Удар отточенным пером - Татьяна Шахматова
Шрифт:
Интервал:
Закладка:
Дело в том, что по существующей судебной процедуре эксперты приравниваются к свидетелям и их вызывают только непосредственно на допрос. До этого счастливого момента эксперт сидит в коридоре и ждет, то есть пропускает весь обычный судебный цирк с конями. Мы себе такого позволить не могли, поэтому, если процесс был открытым, я приходил на заседание и слушал все подряд, записывал на диктофон, а также пересказывал потом Вике в лицах. Так было у нас заведено.
Пока тетка репетировала, не обращая на меня внимания, я принялся рассматривать местную публику. Адвокаты, юристы и эксперты всех мастей бросались в глаза сразу. На мужчинах были аккуратные хорошо сидящие костюмы, тщательно подобранные галстуки и рубашки, блестящие туфли: даже в лютый холод или в тридцатиградусную жару это всегда остроносые, полностью закрытые модели на тоненькой кожаной подошве. Женщины-юристы предпочитают костюмы-тройки, неброские, неяркие, нефасонистые, но громко сообщающие о своей дороговизне материалами и идеальным кроем.

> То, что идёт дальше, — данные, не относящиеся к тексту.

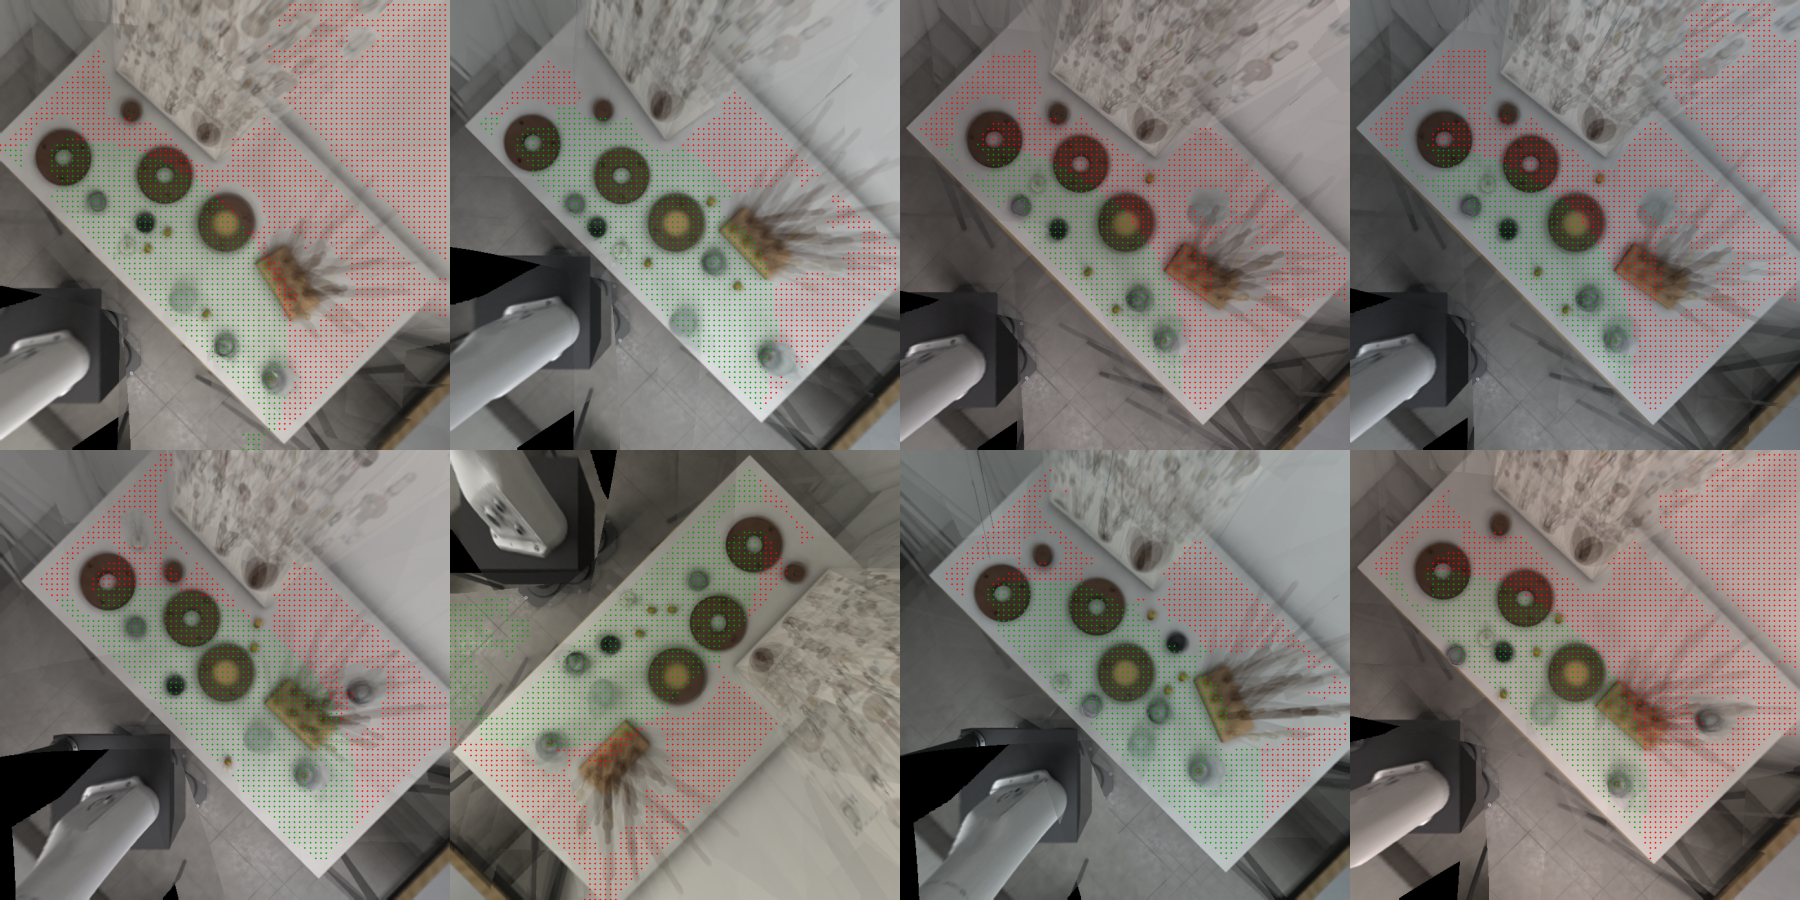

Все это вместе называется адвокатским имиджем, который должен успокаивать клиента предсказуемой деловой элегантностью. Эксперты тоже стараются не отставать от юридической братии. Вика, например, явилась в сером мягком пиджаке и строгой юбке до середины икр. Шедевром образа были, конечно, сапоги, на платформе и огромном каблуке, совершенно нефункциональные, но красивые. На голове у нее был накручен кокон – кажется, в 70-е это называлось бабеттой, а челка зачесана строгой гелевой волной. Вообще, сегодня тетка наконец-то выглядела привычно для меня – то есть превосходно, стильно, благополучно.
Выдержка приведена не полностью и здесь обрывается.